The potentiality of a child clinic would be limitless if the personnel were carefully selected. It would place in the hands of the police facts and not fancies regarding juvenile delinquency and afford them an opportunity to center upon any individual problem all of the character-building forces in the community, supported by the power of the state. Here in the field of pre-delinquency is the golden opportunity for the women of this land to do more constructive work for the betterment of humankind than in any other line of endeavor. Delinquency is based upon mental, physical and moral defects and the sooner these defects are recognized and corrected the better it will be for the child and community. Here in this undeveloped branch of police service we may hope for larger returns than in any other for the amount of energy expended, and may I add that inherent qualities possessed by women only peculiarly fit them for service among the pre-delinquents.

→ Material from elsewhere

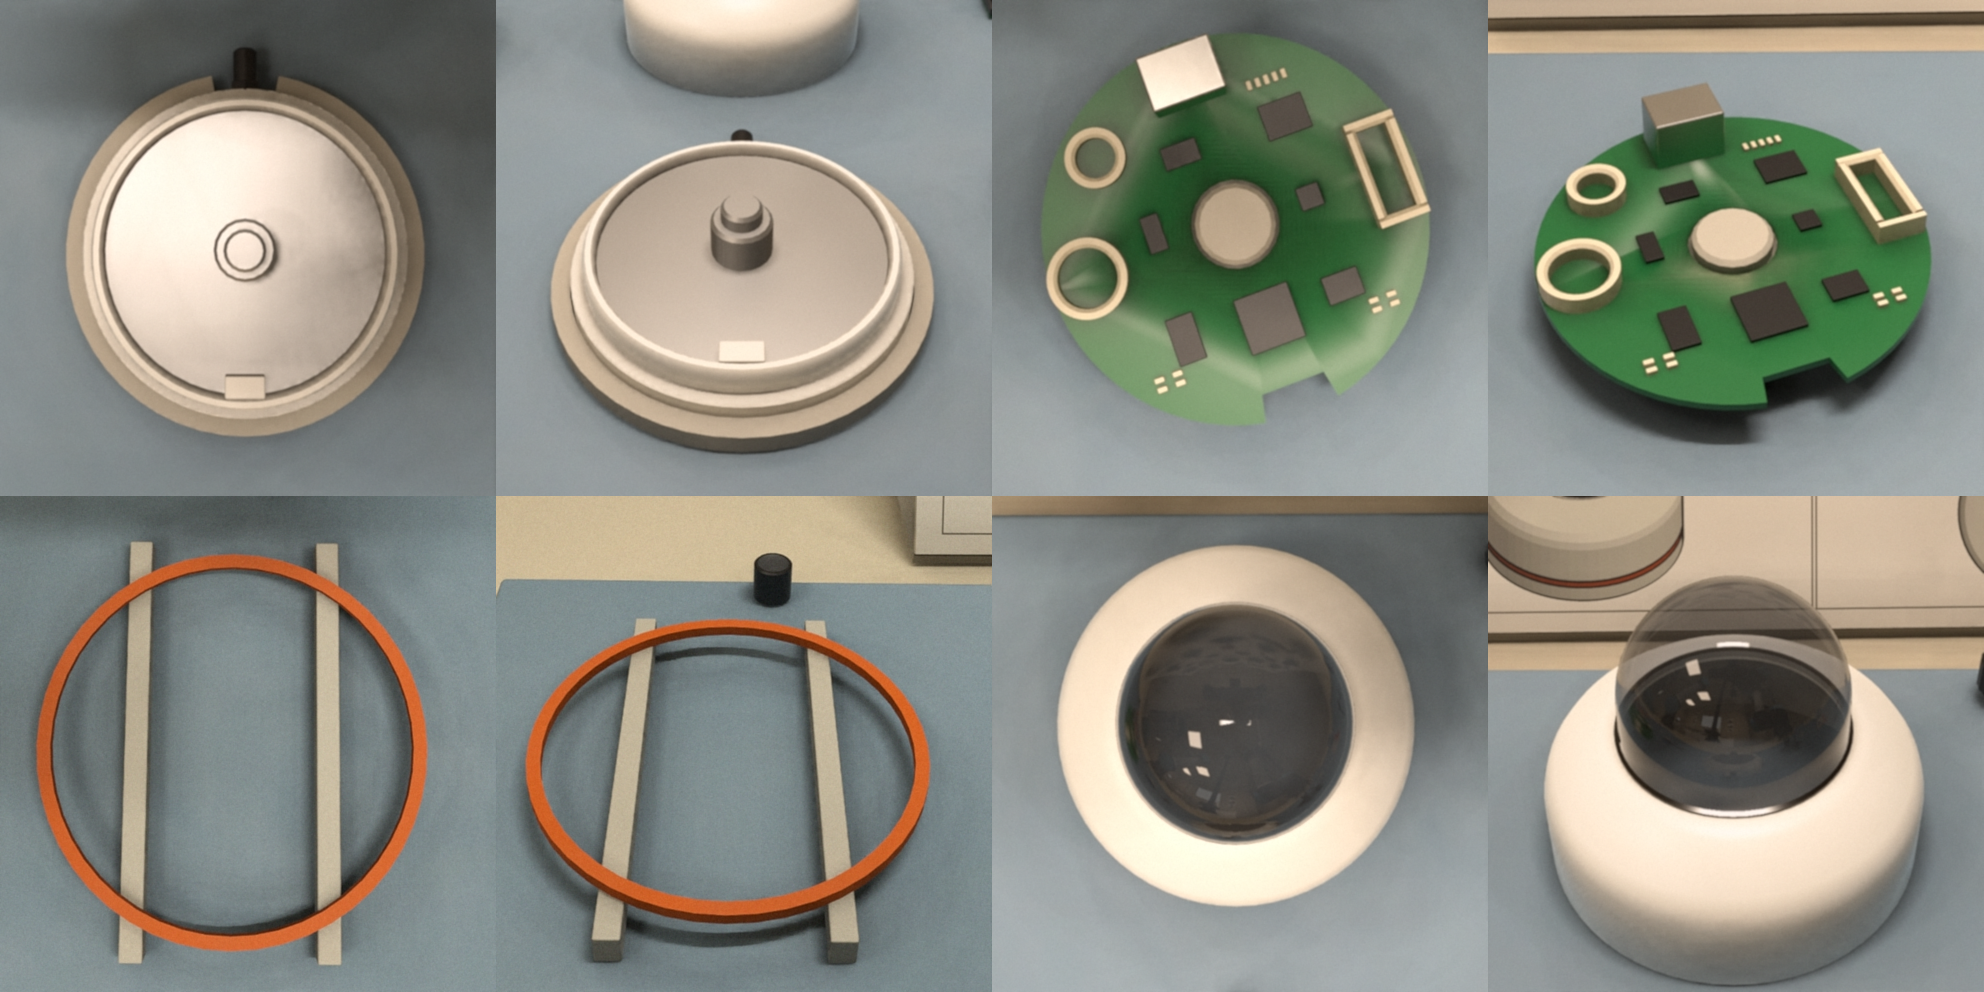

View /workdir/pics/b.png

Obviously, in addition to native endowments, which by the way must include personal charm, the policewoman, in order that she may function efficiently, should have adequate training. An untrained worker may do more harm than good in many cases, for be it remembered that the human mind is a very delicate piece of machinery and irreparable injury may be done to the child by an ignorant tinkerer who attempts to make adjustment without scientific preparation. But the policewoman, who is trained for the profession, can render invaluable service by correcting bad habits, changing the disposition when this is necessary, developing the right sort of attitudes, cultivating wholesome tastes, strengthening the conscience, and inculcating personal, social and religious ideals, creating desirable virtues and sentiments.

In the Front Line

Let us hasten the day when the policewoman shall be placed on the front line of police intrenchments in the battle against vice and crime as an active industrial, social and child welfare worker; the police representative to whom parents may appeal for assistance in guiding their problem, children; enemy and eradicator of vice and crime, friendly counselor of the needy, teacher of morals, policeman's strongest ally and defender and foremost among the character builders in the community.